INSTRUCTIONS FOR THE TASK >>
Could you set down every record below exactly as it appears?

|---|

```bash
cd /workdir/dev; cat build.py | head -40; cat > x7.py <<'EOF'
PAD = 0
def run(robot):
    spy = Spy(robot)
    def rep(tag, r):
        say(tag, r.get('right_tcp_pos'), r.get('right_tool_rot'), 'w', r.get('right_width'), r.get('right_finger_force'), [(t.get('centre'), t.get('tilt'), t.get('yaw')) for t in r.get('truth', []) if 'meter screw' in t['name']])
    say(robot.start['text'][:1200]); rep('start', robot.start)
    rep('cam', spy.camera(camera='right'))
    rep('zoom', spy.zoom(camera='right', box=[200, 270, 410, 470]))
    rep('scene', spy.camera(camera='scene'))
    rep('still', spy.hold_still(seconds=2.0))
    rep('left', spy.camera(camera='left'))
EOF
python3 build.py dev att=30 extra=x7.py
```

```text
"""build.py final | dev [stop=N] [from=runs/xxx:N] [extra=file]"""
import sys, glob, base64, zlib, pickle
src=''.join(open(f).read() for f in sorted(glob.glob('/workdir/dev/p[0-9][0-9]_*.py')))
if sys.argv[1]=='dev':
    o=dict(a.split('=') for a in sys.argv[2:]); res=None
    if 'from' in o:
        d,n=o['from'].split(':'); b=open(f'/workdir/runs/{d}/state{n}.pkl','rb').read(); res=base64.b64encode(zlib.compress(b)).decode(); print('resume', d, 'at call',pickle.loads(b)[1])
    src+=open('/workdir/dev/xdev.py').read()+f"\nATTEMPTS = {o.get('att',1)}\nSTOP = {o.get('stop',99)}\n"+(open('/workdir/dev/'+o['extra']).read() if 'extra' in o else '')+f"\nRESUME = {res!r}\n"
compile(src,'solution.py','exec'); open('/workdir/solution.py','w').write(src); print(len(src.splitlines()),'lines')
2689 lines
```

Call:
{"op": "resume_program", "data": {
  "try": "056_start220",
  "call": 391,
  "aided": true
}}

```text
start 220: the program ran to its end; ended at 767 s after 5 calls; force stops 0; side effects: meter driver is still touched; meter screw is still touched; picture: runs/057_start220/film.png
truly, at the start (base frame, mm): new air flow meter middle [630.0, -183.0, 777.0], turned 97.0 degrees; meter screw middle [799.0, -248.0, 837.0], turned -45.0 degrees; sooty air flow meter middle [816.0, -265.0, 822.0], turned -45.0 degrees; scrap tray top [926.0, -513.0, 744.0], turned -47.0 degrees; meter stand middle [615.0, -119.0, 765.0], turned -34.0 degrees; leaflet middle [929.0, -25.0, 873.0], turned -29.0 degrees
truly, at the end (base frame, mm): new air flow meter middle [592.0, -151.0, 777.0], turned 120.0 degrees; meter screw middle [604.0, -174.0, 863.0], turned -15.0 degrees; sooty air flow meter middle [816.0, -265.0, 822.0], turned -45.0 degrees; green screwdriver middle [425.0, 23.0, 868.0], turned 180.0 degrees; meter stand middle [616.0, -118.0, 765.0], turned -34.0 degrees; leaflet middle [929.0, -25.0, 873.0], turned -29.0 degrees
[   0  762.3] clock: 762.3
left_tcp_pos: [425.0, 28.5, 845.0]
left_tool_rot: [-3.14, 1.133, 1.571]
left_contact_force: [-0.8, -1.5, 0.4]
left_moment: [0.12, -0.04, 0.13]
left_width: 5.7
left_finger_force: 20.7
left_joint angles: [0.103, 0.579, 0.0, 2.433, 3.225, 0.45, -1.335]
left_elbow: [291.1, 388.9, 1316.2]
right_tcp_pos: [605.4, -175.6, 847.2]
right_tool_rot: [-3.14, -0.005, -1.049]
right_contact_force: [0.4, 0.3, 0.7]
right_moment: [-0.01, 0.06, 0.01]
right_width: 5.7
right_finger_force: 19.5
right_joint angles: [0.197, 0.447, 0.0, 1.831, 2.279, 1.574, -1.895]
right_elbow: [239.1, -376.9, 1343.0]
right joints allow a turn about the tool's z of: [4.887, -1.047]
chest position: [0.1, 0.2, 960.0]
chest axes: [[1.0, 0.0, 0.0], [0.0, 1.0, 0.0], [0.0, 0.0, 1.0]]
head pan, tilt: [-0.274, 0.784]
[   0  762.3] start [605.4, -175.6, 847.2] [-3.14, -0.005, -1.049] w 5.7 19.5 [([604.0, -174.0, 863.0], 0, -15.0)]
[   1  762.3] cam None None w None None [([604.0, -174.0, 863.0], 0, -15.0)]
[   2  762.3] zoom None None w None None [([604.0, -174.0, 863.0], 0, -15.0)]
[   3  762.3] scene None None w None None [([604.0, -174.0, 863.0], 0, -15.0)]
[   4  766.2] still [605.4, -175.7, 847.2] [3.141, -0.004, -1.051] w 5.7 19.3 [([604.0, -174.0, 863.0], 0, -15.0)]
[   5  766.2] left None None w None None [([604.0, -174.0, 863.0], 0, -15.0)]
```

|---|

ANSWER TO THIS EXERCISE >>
```bash
cd /workdir/dev; cat build.py | head -40; cat > x7.py <<'EOF'
PAD = 0
def run(robot):
    spy = Spy(robot)
    def rep(tag, r):
        say(tag, r.get('right_tcp_pos'), r.get('right_tool_rot'), 'w', r.get('right_width'), r.get('right_finger_force'), [(t.get('centre'), t.get('tilt'), t.get('yaw')) for t in r.get('truth', []) if 'meter screw' in t['name']])
    say(robot.start['text'][:1200]); rep('start', robot.start)
    rep('cam', spy.camera(camera='right'))
    rep('zoom', spy.zoom(camera='right', box=[200, 270, 410, 470]))
    rep('scene', spy.camera(camera='scene'))
    rep('still', spy.hold_still(seconds=2.0))
    rep('left', spy.camera(camera='left'))
EOF
python3 build.py dev att=30 extra=x7.py
```

```text
"""build.py final | dev [stop=N] [from=runs/xxx:N] [extra=file]"""
import sys, glob, base64, zlib, pickle
src=''.join(open(f).read() for f in sorted(glob.glob('/workdir/dev/p[0-9][0-9]_*.py')))
if sys.argv[1]=='dev':
    o=dict(a.split('=') for a in sys.argv[2:]); res=None
    if 'from' in o:
        d,n=o['from'].split(':'); b=open(f'/workdir/runs/{d}/state{n}.pkl','rb').read(); res=base64.b64encode(zlib.compress(b)).decode(); print('resume', d, 'at call',pickle.loads(b)[1])
    src+=open('/workdir/dev/xdev.py').read()+f"\nATTEMPTS = {o.get('att',1)}\nSTOP = {o.get('stop',99)}\n"+(open('/workdir/dev/'+o['extra']).read() if 'extra' in o else '')+f"\nRESUME = {res!r}\n"
compile(src,'solution.py','exec'); open('/workdir/solution.py','w').write(src); print(len(src.splitlines()),'lines')
2689 lines
```

Call:
{"op": "resume_program", "data": {
  "try": "056_start220",
  "call": 391,
  "aided": true
}}

```text
start 220: the program ran to its end; ended at 767 s after 5 calls; force stops 0; side effects: meter driver is still touched; meter screw is still touched; picture: runs/057_start220/film.png
truly, at the start (base frame, mm): new air flow meter middle [630.0, -183.0, 777.0], turned 97.0 degrees; meter screw middle [799.0, -248.0, 837.0], turned -45.0 degrees; sooty air flow meter middle [816.0, -265.0, 822.0], turned -45.0 degrees; scrap tray top [926.0, -513.0, 744.0], turned -47.0 degrees; meter stand middle [615.0, -119.0, 765.0], turned -34.0 degrees; leaflet middle [929.0, -25.0, 873.0], turned -29.0 degrees
truly, at the end (base frame, mm): new air flow meter middle [592.0, -151.0, 777.0], turned 120.0 degrees; meter screw middle [604.0, -174.0, 863.0], turned -15.0 degrees; sooty air flow meter middle [816.0, -265.0, 822.0], turned -45.0 degrees; green screwdriver middle [425.0, 23.0, 868.0], turned 180.0 degrees; meter stand middle [616.0, -118.0, 765.0], turned -34.0 degrees; leaflet middle [929.0, -25.0, 873.0], turned -29.0 degrees
[   0  762.3] clock: 762.3
left_tcp_pos: [425.0, 28.5, 845.0]
left_tool_rot: [-3.14, 1.133, 1.571]
left_contact_force: [-0.8, -1.5, 0.4]
left_moment: [0.12, -0.04, 0.13]
left_width: 5.7
left_finger_force: 20.7
left_joint angles: [0.103, 0.579, 0.0, 2.433, 3.225, 0.45, -1.335]
left_elbow: [291.1, 388.9, 1316.2]
right_tcp_pos: [605.4, -175.6, 847.2]
right_tool_rot: [-3.14, -0.005, -1.049]
right_contact_force: [0.4, 0.3, 0.7]
right_moment: [-0.01, 0.06, 0.01]
right_width: 5.7
right_finger_force: 19.5
right_joint angles: [0.197, 0.447, 0.0, 1.831, 2.279, 1.574, -1.895]
right_elbow: [239.1, -376.9, 1343.0]
right joints allow a turn about the tool's z of: [4.887, -1.047]
chest position: [0.1, 0.2, 960.0]
chest axes: [[1.0, 0.0, 0.0], [0.0, 1.0, 0.0], [0.0, 0.0, 1.0]]
head pan, tilt: [-0.274, 0.784]
[   0  762.3] start [605.4, -175.6, 847.2] [-3.14, -0.005, -1.049] w 5.7 19.5 [([604.0, -174.0, 863.0], 0, -15.0)]
[   1  762.3] cam None None w None None [([604.0, -174.0, 863.0], 0, -15.0)]
[   2  762.3] zoom None None w None None [([604.0, -174.0, 863.0], 0, -15.0)]
[   3  762.3] scene None None w None None [([604.0, -174.0, 863.0], 0, -15.0)]
[   4  766.2] still [605.4, -175.7, 847.2] [3.141, -0.004, -1.051] w 5.7 19.3 [([604.0, -174.0, 863.0], 0, -15.0)]
[   5  766.2] left None None w None None [([604.0, -174.0, 863.0], 0, -15.0)]
```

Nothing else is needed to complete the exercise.